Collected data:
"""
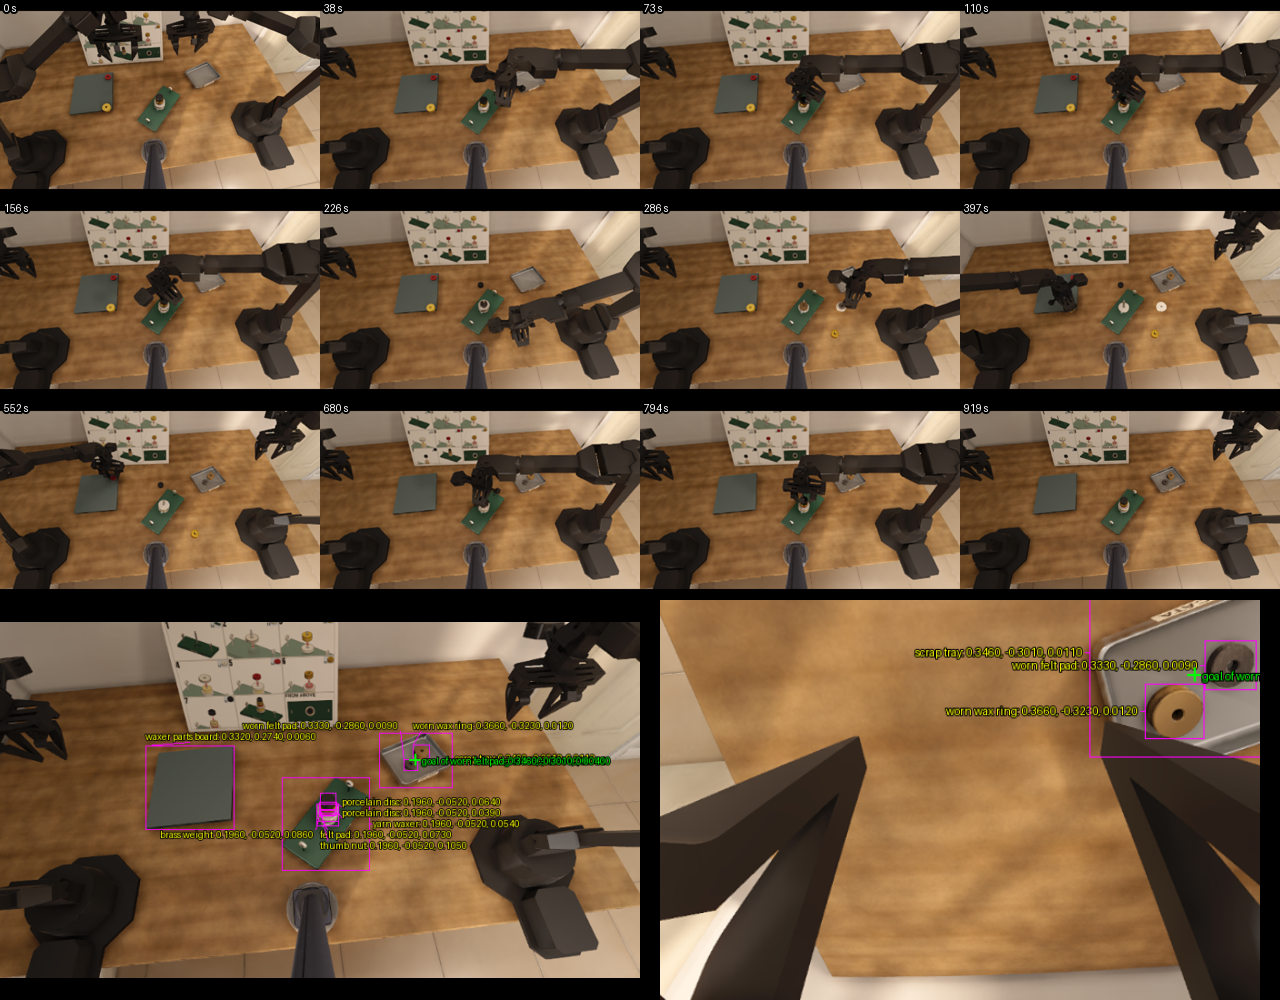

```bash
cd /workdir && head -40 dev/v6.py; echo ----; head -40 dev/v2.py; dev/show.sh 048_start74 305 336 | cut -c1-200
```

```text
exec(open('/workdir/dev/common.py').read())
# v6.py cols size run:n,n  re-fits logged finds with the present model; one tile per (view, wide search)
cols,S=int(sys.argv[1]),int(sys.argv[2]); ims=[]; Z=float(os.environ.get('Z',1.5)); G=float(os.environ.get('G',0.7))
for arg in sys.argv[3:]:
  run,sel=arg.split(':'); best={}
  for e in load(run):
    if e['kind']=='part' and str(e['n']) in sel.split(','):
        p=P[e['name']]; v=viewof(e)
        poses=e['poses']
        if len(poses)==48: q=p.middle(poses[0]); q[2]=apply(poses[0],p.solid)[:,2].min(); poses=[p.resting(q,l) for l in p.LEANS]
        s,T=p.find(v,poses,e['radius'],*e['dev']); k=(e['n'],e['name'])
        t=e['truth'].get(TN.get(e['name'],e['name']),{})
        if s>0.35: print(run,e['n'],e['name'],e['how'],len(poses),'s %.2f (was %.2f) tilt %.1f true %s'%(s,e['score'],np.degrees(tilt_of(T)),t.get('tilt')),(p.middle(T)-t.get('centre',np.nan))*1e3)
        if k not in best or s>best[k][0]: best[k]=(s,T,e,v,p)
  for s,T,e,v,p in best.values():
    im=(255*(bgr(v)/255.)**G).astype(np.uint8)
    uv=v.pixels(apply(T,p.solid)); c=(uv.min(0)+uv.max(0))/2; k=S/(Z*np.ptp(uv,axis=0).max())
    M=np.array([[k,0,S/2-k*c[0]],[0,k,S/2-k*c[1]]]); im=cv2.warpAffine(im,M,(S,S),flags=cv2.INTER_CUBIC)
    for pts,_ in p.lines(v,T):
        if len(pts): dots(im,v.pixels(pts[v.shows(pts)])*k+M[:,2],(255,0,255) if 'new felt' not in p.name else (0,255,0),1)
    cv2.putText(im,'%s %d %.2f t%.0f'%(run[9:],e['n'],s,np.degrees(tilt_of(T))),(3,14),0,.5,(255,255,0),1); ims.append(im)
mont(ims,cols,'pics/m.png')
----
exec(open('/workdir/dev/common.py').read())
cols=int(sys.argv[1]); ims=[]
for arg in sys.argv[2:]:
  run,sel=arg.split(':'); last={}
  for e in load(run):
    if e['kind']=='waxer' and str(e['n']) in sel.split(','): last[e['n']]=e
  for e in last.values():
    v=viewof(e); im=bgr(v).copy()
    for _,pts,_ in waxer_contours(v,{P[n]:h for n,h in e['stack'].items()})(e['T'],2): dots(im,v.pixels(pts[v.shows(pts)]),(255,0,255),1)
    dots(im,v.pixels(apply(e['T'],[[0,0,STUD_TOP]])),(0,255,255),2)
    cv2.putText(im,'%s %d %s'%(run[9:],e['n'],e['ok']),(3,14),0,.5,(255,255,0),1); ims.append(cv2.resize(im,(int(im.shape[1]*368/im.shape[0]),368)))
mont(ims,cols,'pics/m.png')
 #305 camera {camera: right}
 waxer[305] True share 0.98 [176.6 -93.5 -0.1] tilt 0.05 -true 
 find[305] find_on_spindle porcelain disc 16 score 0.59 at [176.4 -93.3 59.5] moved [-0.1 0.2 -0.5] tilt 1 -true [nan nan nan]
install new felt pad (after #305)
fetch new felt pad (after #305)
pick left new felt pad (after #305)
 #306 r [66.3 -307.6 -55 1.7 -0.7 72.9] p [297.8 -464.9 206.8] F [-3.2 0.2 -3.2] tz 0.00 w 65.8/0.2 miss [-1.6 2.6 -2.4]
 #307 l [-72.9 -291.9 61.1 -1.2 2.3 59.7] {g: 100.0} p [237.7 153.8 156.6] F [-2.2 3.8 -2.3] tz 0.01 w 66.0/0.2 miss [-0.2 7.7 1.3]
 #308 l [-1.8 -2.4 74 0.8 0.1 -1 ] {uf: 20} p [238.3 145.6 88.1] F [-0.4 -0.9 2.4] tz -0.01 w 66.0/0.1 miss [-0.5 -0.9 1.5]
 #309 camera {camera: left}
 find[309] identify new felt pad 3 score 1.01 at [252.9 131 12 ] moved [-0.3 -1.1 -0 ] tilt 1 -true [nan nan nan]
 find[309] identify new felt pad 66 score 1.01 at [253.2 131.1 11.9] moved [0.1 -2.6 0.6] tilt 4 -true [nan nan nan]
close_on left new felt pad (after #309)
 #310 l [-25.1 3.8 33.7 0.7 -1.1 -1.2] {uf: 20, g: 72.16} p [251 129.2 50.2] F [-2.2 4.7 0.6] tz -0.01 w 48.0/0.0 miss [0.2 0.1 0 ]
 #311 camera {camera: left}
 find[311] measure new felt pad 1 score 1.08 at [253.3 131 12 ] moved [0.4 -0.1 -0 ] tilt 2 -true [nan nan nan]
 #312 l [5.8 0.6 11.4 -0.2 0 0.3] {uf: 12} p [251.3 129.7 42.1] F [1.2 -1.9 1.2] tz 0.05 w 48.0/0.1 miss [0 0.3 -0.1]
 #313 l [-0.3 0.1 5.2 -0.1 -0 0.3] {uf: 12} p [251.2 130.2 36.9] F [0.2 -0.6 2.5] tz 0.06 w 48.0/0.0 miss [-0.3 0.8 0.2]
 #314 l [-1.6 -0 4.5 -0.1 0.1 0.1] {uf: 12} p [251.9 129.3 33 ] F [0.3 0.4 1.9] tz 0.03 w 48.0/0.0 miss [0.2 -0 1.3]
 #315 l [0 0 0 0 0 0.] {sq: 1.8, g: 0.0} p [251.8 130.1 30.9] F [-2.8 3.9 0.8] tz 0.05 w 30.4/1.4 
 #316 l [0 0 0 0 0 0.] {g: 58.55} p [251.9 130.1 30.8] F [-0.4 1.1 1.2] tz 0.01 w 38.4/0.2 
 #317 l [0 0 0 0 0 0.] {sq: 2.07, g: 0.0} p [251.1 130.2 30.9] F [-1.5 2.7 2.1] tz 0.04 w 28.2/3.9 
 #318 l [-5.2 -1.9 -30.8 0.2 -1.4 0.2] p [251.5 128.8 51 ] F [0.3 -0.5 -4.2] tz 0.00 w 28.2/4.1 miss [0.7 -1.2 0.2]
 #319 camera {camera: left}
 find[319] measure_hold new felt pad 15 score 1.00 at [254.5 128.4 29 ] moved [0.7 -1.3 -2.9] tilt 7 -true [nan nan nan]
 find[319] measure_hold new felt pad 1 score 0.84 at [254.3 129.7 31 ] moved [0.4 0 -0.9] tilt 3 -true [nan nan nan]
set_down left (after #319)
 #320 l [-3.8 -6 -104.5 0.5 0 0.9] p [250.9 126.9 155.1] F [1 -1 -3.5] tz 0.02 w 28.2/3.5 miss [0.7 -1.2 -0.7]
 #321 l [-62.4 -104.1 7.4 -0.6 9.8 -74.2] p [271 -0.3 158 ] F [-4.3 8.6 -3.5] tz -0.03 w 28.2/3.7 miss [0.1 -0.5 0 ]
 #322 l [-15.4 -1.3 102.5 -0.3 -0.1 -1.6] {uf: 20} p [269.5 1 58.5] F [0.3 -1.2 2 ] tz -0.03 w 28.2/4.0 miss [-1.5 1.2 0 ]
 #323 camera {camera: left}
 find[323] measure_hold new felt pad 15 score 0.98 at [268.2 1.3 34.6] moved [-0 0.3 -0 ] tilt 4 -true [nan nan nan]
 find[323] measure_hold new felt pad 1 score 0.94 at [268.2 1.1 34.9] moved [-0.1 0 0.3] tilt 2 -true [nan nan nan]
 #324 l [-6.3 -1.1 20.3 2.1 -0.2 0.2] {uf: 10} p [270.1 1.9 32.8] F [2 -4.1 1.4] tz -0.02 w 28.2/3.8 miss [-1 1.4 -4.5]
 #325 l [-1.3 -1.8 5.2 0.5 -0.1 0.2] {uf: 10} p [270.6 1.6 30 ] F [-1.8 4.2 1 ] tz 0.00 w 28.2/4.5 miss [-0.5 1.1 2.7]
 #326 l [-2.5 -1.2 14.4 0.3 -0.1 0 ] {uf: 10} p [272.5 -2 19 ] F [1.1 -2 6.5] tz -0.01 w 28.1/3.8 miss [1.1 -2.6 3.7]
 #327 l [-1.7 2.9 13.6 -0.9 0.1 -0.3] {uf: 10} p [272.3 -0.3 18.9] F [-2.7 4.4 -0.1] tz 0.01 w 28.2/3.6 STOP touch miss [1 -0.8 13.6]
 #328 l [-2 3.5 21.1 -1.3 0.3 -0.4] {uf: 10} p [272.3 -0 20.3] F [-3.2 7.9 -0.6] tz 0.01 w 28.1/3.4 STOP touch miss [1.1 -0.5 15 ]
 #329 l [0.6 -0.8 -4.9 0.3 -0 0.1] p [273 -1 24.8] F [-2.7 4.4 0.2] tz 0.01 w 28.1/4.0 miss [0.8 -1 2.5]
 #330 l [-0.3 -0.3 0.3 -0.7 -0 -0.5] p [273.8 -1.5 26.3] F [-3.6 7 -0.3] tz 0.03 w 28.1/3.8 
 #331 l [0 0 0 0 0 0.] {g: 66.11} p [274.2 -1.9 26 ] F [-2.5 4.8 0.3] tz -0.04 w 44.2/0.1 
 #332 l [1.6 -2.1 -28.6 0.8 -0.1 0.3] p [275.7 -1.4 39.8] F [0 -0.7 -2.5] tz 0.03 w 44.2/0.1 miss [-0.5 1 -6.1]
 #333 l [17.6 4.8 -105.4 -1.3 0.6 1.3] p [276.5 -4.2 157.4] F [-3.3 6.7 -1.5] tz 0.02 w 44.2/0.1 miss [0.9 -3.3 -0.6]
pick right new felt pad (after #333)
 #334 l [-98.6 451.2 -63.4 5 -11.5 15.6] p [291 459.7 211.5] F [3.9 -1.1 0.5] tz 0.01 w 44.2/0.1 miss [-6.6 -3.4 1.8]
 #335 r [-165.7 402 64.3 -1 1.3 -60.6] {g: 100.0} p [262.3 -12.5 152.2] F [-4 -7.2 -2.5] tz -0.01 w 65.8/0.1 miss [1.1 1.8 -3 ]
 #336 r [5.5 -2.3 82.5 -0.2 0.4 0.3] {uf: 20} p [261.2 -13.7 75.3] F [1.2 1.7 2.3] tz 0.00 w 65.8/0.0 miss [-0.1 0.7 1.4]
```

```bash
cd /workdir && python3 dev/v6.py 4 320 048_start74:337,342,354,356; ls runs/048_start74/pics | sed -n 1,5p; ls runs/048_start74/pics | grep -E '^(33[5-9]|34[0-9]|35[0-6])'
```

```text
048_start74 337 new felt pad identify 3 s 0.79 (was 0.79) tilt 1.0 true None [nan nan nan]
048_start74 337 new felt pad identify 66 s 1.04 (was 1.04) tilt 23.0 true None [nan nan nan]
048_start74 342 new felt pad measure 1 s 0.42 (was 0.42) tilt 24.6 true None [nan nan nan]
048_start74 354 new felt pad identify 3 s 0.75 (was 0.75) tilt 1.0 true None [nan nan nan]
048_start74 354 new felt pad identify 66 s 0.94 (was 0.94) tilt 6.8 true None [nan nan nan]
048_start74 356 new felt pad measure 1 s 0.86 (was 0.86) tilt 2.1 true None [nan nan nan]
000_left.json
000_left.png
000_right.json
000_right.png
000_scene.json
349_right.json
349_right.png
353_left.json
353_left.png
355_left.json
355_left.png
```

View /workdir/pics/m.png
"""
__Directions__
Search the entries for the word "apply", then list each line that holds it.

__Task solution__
        if len(poses)==48: q=p.middle(poses[0]); q[2]=apply(poses[0],p.solid)[:,2].min(); poses=[p.resting(q,l) for l in p.LEANS]
    uv=v.pixels(apply(T,p.solid)); c=(uv.min(0)+uv.max(0))/2; k=S/(Z*np.ptp(uv,axis=0).max())
    dots(im,v.pixels(apply(e['T'],[[0,0,STUD_TOP]])),(0,255,255),2)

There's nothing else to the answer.